ED: I love trains, which is one reason I’m doing this current book tour via rail. But just as there were all sorts of different people riding the rails back in the day—for all sorts of reasons—there are all sorts of different train enthusiasts. I am in awe of the folks who can tell you every detail about a given railroad, or locomotive, or station. Their breadth of knowledge is incredible. I tend to be more experiential. Having ridden freight trains for so many thousands of miles in my youth, while I may not know the horsepower of the lead power unit on a mile long freight, when I hear its horn, I’m ready to run and catch it—mentally at least!

 

Q: What are you reading now?
ED: I just finished The Lincoln Highway. There is a whole lot there to like.

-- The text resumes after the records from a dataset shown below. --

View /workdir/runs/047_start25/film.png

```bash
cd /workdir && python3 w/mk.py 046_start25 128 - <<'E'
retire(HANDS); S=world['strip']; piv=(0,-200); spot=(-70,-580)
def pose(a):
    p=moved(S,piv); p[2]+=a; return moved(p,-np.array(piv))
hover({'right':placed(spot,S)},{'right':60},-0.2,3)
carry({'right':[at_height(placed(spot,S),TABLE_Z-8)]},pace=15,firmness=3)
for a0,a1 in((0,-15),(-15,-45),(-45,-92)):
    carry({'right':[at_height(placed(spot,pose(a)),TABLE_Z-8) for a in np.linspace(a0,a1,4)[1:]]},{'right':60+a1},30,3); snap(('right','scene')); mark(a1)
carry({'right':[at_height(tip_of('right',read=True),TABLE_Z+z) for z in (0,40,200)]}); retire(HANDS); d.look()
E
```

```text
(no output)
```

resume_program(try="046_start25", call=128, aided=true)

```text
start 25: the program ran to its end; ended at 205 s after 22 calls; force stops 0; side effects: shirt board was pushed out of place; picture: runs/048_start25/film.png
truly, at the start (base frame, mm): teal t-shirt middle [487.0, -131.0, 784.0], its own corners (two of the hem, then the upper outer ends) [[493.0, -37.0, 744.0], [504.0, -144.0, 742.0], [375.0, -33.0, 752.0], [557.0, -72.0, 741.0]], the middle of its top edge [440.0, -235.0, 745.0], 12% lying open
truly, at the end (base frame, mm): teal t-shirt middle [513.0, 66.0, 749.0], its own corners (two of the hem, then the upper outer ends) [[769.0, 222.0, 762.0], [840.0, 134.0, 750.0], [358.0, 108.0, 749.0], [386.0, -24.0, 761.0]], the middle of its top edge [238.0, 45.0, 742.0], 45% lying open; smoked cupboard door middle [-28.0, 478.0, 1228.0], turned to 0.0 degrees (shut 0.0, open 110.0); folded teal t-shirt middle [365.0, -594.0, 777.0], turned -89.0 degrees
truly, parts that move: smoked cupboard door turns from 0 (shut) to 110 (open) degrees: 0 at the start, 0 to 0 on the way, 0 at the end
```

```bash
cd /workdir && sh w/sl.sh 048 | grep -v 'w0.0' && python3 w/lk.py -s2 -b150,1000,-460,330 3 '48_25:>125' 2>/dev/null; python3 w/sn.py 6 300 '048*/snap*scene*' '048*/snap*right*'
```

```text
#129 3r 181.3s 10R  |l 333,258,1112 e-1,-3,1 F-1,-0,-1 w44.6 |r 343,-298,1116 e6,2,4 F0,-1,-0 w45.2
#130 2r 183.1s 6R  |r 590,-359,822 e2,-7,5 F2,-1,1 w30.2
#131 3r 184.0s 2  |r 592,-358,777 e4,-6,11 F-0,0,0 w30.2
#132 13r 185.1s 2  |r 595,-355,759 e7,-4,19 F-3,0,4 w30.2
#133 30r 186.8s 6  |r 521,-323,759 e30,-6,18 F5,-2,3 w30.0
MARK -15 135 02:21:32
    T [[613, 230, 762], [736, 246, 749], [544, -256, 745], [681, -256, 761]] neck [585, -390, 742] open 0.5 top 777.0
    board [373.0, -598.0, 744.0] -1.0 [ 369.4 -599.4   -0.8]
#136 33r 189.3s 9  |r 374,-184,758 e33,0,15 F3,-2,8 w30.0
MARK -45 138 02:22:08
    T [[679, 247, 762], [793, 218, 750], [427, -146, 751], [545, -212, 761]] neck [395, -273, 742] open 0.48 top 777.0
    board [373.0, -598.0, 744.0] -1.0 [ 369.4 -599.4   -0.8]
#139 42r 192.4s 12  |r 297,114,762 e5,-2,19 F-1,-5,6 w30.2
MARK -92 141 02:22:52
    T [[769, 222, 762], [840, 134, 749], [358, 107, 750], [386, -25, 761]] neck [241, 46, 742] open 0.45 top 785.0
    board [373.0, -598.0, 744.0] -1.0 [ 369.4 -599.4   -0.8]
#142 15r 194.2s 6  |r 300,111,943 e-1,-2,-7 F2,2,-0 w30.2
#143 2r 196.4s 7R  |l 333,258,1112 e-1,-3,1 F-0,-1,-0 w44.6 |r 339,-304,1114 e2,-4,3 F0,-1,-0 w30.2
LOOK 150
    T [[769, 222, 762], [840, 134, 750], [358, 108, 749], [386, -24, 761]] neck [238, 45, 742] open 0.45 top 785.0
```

Q:  What do you think the future is for the printed word?
ED: Though I’m an optimist by nature, when it comes to the printed word — words on paper — I’m concerned. Technology has changed everything, in good ways, and bad. On the good side of the equation, people who might never have seen their work in print before can do so now and do it easily. For the writer, there is nothing more satisfying than holding your own book in your own hands. Yet, because it has become so easy to self-publish, there are now an avalanche of books coming out; the last figure I saw was more than five thousand new titles per day. From that perspective, you could say that the printed word is thriving. But writers aren’t thriving. While it has never been easy to make a living in this trade, it is now nearly impossible. The economic model doesn’t work for writers anymore. For folks on the business side of the equation — agents, publicists, ad agencies, distributors, the large publishing houses — the math has never changed. They have to make payroll and keep the lights on, so they need to involve themselves in projects that will sell. That dictates an inevitable narrowing of what they can offer. To use a baseball analogy, if they don’t at least get on base virtually every time at bat, they can’t keep their doors open, and they will lose their franchise. Add the introduction of eBooks, and the old models break down entirely—just as they broke down in the music industry when songs went digital. Will the printed word die? Not hardly. But it will never be what it once was, and we haven’t yet figured out what the new normal looks like.

 


The Last Professional

In returning to the rails – the river of steel – fifteen years after a childhood trauma that haunts him, young Lynden Hoover gets help from The Duke, an old hobo who calls America’s landscape his home and adheres to a time- honored code. Bonds are formed, and secrets exposed as The Duke flees Short Arm, his relentless and brutal nemesis.

The Duke mentors Lynden on life on the tracks, using the vibrant language of the boxcar life gleaned from years riding across great swaths of country. With the help of the trusted “knights of the road”, Lynden and The Duke head to a harrowing climax with Short Arm where generations collide and lives hang in the balance.